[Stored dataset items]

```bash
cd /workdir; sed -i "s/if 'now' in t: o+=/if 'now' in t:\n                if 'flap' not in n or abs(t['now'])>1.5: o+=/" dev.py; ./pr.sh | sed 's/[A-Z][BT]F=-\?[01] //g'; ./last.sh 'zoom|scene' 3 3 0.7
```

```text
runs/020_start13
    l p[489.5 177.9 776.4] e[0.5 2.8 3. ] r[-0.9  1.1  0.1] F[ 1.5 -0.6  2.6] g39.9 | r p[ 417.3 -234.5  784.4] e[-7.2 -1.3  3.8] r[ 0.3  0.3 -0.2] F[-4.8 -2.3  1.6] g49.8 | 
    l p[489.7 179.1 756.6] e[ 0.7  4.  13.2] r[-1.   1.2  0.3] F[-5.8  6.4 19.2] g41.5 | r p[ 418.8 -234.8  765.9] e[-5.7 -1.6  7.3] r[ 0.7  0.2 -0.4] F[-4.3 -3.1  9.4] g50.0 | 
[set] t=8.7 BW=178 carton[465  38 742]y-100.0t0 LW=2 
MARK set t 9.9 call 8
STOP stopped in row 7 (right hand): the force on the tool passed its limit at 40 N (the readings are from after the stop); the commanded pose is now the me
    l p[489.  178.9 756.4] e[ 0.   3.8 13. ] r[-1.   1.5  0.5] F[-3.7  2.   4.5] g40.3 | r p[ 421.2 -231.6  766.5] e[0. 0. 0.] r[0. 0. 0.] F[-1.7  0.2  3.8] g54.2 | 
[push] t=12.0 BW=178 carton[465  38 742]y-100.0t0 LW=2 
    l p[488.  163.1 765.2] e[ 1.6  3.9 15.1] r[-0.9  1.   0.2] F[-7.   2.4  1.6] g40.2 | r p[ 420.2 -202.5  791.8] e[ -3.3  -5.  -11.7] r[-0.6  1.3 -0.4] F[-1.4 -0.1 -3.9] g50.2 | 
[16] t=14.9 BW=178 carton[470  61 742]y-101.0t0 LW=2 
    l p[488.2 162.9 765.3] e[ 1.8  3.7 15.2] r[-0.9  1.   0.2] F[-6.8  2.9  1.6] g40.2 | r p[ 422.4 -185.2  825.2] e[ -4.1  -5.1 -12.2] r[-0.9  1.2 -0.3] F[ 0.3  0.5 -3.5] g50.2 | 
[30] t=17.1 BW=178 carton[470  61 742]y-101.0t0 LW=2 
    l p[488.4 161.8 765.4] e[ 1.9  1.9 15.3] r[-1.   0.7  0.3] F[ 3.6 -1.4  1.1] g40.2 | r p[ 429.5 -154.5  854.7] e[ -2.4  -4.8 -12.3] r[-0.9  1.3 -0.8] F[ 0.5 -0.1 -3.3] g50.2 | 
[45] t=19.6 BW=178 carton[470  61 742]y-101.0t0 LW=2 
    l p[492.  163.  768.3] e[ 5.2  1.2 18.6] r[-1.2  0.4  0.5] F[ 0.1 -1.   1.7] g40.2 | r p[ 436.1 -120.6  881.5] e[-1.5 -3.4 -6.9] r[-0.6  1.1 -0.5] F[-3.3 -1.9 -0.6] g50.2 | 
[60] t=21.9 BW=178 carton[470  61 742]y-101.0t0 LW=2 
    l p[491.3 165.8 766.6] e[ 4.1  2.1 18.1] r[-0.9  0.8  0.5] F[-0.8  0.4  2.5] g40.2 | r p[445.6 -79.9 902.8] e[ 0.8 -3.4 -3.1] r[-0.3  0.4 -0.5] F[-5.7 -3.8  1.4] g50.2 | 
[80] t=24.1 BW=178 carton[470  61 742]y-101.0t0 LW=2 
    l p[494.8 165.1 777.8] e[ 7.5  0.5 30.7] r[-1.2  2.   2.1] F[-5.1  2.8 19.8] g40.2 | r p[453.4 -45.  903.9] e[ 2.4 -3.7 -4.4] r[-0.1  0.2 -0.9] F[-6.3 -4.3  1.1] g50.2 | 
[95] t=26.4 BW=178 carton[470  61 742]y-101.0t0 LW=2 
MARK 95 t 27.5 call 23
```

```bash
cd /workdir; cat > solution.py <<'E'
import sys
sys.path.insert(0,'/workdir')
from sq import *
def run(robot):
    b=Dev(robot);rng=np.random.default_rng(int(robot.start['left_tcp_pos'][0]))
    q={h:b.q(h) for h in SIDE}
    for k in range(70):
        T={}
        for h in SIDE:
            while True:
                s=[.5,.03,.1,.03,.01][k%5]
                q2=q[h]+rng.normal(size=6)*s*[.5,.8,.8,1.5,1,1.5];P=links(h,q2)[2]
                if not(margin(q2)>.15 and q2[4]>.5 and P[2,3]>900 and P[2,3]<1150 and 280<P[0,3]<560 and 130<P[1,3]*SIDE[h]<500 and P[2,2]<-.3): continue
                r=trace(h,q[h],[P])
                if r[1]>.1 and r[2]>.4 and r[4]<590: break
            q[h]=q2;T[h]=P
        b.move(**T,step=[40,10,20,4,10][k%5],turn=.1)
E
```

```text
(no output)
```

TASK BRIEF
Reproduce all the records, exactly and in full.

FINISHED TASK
```bash
cd /workdir; sed -i "s/if 'now' in t: o+=/if 'now' in t:\n                if 'flap' not in n or abs(t['now'])>1.5: o+=/" dev.py; ./pr.sh | sed 's/[A-Z][BT]F=-\?[01] //g'; ./last.sh 'zoom|scene' 3 3 0.7
```

```text
runs/020_start13
    l p[489.5 177.9 776.4] e[0.5 2.8 3. ] r[-0.9  1.1  0.1] F[ 1.5 -0.6  2.6] g39.9 | r p[ 417.3 -234.5  784.4] e[-7.2 -1.3  3.8] r[ 0.3  0.3 -0.2] F[-4.8 -2.3  1.6] g49.8 | 
    l p[489.7 179.1 756.6] e[ 0.7  4.  13.2] r[-1.   1.2  0.3] F[-5.8  6.4 19.2] g41.5 | r p[ 418.8 -234.8  765.9] e[-5.7 -1.6  7.3] r[ 0.7  0.2 -0.4] F[-4.3 -3.1  9.4] g50.0 | 
[set] t=8.7 BW=178 carton[465  38 742]y-100.0t0 LW=2 
MARK set t 9.9 call 8
STOP stopped in row 7 (right hand): the force on the tool passed its limit at 40 N (the readings are from after the stop); the commanded pose is now the me
    l p[489.  178.9 756.4] e[ 0.   3.8 13. ] r[-1.   1.5  0.5] F[-3.7  2.   4.5] g40.3 | r p[ 421.2 -231.6  766.5] e[0. 0. 0.] r[0. 0. 0.] F[-1.7  0.2  3.8] g54.2 | 
[push] t=12.0 BW=178 carton[465  38 742]y-100.0t0 LW=2 
    l p[488.  163.1 765.2] e[ 1.6  3.9 15.1] r[-0.9  1.   0.2] F[-7.   2.4  1.6] g40.2 | r p[ 420.2 -202.5  791.8] e[ -3.3  -5.  -11.7] r[-0.6  1.3 -0.4] F[-1.4 -0.1 -3.9] g50.2 | 
[16] t=14.9 BW=178 carton[470  61 742]y-101.0t0 LW=2 
    l p[488.2 162.9 765.3] e[ 1.8  3.7 15.2] r[-0.9  1.   0.2] F[-6.8  2.9  1.6] g40.2 | r p[ 422.4 -185.2  825.2] e[ -4.1  -5.1 -12.2] r[-0.9  1.2 -0.3] F[ 0.3  0.5 -3.5] g50.2 | 
[30] t=17.1 BW=178 carton[470  61 742]y-101.0t0 LW=2 
    l p[488.4 161.8 765.4] e[ 1.9  1.9 15.3] r[-1.   0.7  0.3] F[ 3.6 -1.4  1.1] g40.2 | r p[ 429.5 -154.5  854.7] e[ -2.4  -4.8 -12.3] r[-0.9  1.3 -0.8] F[ 0.5 -0.1 -3.3] g50.2 | 
[45] t=19.6 BW=178 carton[470  61 742]y-101.0t0 LW=2 
    l p[492.  163.  768.3] e[ 5.2  1.2 18.6] r[-1.2  0.4  0.5] F[ 0.1 -1.   1.7] g40.2 | r p[ 436.1 -120.6  881.5] e[-1.5 -3.4 -6.9] r[-0.6  1.1 -0.5] F[-3.3 -1.9 -0.6] g50.2 | 
[60] t=21.9 BW=178 carton[470  61 742]y-101.0t0 LW=2 
    l p[491.3 165.8 766.6] e[ 4.1  2.1 18.1] r[-0.9  0.8  0.5] F[-0.8  0.4  2.5] g40.2 | r p[445.6 -79.9 902.8] e[ 0.8 -3.4 -3.1] r[-0.3  0.4 -0.5] F[-5.7 -3.8  1.4] g50.2 | 
[80] t=24.1 BW=178 carton[470  61 742]y-101.0t0 LW=2 
    l p[494.8 165.1 777.8] e[ 7.5  0.5 30.7] r[-1.2  2.   2.1] F[-5.1  2.8 19.8] g40.2 | r p[453.4 -45.  903.9] e[ 2.4 -3.7 -4.4] r[-0.1  0.2 -0.9] F[-6.3 -4.3  1.1] g50.2 | 
[95] t=26.4 BW=178 carton[470  61 742]y-101.0t0 LW=2 
MARK 95 t 27.5 call 23
```

```bash
cd /workdir; cat > solution.py <<'E'
import sys
sys.path.insert(0,'/workdir')
from sq import *
def run(robot):
    b=Dev(robot);rng=np.random.default_rng(int(robot.start['left_tcp_pos'][0]))
    q={h:b.q(h) for h in SIDE}
    for k in range(70):
        T={}
        for h in SIDE:
            while True:
                s=[.5,.03,.1,.03,.01][k%5]
                q2=q[h]+rng.normal(size=6)*s*[.5,.8,.8,1.5,1,1.5];P=links(h,q2)[2]
                if not(margin(q2)>.15 and q2[4]>.5 and P[2,3]>900 and P[2,3]<1150 and 280<P[0,3]<560 and 130<P[1,3]*SIDE[h]<500 and P[2,2]<-.3): continue
                r=trace(h,q[h],[P])
                if r[1]>.1 and r[2]>.4 and r[4]<590: break
            q[h]=q2;T[h]=P
        b.move(**T,step=[40,10,20,4,10][k%5],turn=.1)
E
```

```text
(no output)
```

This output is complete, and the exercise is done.